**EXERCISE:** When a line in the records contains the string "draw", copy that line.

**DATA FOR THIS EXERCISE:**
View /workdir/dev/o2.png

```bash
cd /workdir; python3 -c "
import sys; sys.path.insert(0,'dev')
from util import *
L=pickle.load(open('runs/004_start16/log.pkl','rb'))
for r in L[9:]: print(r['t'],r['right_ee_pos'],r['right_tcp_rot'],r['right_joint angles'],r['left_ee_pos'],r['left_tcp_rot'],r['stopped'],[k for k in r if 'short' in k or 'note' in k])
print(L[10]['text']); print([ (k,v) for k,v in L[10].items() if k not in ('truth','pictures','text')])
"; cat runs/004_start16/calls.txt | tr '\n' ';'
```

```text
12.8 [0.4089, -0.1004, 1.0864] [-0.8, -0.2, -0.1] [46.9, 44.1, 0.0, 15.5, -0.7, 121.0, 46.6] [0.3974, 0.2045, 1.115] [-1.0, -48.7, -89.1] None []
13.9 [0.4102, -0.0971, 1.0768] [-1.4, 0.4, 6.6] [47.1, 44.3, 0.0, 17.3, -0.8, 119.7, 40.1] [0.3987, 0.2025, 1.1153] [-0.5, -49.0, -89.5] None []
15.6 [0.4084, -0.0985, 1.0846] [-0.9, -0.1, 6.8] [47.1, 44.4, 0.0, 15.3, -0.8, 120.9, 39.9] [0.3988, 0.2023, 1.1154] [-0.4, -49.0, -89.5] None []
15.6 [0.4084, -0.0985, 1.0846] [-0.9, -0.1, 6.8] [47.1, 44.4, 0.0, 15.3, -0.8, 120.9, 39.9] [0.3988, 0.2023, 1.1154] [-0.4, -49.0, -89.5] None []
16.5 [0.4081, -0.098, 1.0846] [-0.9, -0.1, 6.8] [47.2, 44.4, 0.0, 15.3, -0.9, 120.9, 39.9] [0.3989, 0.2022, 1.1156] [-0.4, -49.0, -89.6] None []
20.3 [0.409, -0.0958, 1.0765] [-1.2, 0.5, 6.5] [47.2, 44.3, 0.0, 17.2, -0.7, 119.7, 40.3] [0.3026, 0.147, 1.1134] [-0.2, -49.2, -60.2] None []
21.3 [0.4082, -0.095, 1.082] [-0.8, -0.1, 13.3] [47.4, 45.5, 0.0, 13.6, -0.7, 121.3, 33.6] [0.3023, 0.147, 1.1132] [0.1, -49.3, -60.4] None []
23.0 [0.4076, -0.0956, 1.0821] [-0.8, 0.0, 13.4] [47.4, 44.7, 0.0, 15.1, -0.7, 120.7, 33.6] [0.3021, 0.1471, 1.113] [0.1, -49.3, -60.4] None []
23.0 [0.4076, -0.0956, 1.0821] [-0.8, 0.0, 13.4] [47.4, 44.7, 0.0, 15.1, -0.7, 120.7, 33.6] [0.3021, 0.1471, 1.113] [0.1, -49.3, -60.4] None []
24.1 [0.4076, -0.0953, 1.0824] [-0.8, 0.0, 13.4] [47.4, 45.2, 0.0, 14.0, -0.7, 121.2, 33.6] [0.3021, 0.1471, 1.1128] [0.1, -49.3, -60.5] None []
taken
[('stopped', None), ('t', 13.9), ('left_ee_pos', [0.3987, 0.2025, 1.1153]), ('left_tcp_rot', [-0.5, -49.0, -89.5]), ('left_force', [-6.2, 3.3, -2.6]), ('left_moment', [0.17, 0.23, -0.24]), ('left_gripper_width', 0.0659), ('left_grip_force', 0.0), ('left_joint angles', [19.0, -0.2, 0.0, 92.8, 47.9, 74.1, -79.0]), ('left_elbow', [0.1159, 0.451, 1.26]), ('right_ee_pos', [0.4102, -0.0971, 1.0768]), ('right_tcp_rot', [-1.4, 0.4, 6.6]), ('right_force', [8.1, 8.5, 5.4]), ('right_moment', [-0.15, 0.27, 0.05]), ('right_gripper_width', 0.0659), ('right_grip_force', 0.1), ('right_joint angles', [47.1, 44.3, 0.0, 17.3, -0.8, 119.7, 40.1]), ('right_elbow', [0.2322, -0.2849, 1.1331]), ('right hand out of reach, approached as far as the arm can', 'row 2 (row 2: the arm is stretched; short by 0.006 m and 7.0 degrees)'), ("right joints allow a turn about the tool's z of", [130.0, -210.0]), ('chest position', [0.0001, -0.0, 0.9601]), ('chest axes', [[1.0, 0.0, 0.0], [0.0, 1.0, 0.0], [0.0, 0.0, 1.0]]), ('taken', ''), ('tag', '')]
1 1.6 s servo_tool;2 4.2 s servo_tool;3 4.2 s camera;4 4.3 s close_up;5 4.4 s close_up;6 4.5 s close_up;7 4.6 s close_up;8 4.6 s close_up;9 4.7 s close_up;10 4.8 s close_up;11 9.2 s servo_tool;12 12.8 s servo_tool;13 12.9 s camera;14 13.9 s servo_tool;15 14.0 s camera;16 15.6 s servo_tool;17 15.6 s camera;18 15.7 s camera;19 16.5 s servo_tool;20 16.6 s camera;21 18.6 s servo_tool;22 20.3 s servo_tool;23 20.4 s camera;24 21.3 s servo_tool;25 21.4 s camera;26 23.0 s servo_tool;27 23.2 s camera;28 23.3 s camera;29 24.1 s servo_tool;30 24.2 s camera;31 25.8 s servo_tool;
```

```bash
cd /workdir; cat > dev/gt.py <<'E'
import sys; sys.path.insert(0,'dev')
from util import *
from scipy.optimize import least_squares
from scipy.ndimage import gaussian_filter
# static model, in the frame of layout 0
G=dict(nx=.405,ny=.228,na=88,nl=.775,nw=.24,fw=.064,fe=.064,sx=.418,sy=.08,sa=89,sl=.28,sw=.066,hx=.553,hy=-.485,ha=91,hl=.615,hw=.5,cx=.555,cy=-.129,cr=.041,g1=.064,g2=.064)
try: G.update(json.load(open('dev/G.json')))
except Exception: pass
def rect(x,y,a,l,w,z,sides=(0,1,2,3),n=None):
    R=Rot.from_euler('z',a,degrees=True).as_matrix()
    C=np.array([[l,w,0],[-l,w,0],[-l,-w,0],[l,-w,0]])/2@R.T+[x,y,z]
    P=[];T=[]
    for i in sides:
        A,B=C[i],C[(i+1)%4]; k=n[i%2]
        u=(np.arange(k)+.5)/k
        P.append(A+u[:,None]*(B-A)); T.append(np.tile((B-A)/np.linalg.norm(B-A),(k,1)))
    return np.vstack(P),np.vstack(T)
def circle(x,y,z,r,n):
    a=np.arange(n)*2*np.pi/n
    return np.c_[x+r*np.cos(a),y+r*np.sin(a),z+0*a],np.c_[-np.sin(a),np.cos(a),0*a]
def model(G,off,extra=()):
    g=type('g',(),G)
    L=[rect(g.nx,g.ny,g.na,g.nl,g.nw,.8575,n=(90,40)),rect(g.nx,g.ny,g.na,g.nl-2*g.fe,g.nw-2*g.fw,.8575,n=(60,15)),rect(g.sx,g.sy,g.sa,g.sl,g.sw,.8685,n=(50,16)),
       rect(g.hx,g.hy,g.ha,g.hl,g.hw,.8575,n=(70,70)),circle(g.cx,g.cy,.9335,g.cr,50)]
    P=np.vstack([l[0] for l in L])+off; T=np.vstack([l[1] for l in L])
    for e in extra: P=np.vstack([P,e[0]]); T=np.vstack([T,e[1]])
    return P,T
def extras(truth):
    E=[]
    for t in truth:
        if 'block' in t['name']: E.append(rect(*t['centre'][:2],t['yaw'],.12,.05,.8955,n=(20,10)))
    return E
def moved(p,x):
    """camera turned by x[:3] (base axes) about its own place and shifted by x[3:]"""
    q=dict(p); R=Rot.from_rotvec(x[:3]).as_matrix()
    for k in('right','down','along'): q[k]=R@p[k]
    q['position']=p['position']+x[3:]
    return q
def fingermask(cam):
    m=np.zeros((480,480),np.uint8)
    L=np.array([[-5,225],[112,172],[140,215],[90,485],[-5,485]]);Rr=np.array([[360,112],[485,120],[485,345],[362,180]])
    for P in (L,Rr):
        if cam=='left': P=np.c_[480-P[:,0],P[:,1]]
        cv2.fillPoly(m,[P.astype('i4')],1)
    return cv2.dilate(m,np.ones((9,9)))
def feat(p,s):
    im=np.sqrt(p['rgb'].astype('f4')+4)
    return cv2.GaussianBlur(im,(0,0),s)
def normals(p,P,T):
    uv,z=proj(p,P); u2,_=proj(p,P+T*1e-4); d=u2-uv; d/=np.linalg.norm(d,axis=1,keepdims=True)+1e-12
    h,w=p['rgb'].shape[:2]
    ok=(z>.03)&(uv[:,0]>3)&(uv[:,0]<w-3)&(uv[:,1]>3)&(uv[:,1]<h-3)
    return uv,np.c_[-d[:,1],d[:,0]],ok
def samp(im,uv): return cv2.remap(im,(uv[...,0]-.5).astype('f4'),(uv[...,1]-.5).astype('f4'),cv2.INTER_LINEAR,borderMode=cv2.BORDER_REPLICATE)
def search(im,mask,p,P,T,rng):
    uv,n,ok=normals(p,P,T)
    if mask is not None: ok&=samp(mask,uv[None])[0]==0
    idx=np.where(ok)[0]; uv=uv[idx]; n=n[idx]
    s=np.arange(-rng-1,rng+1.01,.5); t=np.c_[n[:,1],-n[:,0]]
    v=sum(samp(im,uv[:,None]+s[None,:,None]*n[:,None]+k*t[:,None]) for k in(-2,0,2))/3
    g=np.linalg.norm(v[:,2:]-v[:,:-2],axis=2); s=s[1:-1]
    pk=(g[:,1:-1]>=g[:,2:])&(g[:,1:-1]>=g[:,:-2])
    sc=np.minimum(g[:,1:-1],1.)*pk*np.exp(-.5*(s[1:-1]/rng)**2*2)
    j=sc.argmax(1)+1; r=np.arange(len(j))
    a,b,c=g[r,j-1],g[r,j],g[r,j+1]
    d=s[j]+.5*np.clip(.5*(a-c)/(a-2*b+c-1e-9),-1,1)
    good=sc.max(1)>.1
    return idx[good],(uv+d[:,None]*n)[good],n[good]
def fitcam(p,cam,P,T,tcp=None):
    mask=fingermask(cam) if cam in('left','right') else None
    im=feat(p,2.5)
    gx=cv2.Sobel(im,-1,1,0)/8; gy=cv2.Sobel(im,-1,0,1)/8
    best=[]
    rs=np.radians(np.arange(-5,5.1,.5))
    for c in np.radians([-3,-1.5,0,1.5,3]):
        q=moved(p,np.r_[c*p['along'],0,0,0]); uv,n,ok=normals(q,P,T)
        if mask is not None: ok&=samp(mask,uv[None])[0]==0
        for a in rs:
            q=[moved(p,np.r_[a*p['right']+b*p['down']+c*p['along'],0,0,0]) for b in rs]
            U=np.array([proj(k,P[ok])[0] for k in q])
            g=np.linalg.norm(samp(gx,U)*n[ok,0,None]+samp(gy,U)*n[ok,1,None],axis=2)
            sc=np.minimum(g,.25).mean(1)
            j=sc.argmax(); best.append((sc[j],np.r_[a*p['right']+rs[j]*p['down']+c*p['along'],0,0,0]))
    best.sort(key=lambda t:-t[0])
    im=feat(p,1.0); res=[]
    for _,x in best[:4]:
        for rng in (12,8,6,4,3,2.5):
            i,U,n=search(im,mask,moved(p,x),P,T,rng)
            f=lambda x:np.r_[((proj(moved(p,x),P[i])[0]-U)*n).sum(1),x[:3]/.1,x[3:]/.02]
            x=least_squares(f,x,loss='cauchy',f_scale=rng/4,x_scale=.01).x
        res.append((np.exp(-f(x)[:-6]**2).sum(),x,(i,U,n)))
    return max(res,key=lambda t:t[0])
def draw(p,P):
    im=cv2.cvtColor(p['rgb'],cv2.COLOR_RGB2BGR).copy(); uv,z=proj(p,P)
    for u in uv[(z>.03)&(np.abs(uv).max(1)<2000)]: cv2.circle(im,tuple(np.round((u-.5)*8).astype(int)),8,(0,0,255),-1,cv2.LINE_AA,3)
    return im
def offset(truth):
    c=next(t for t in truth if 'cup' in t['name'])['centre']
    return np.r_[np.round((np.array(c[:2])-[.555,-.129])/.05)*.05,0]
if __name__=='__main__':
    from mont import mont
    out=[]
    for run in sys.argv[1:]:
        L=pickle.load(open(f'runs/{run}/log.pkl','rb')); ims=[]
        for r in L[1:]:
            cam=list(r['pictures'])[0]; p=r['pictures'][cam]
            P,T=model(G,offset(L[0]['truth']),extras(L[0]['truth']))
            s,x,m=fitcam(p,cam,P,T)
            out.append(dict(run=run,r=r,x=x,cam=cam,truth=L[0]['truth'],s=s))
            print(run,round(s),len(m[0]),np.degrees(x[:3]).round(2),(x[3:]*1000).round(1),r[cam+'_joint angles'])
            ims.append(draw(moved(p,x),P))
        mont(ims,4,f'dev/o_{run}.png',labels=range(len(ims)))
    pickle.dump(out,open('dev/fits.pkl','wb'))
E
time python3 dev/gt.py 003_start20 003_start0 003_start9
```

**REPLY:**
def draw(p,P):
            ims.append(draw(moved(p,x),P))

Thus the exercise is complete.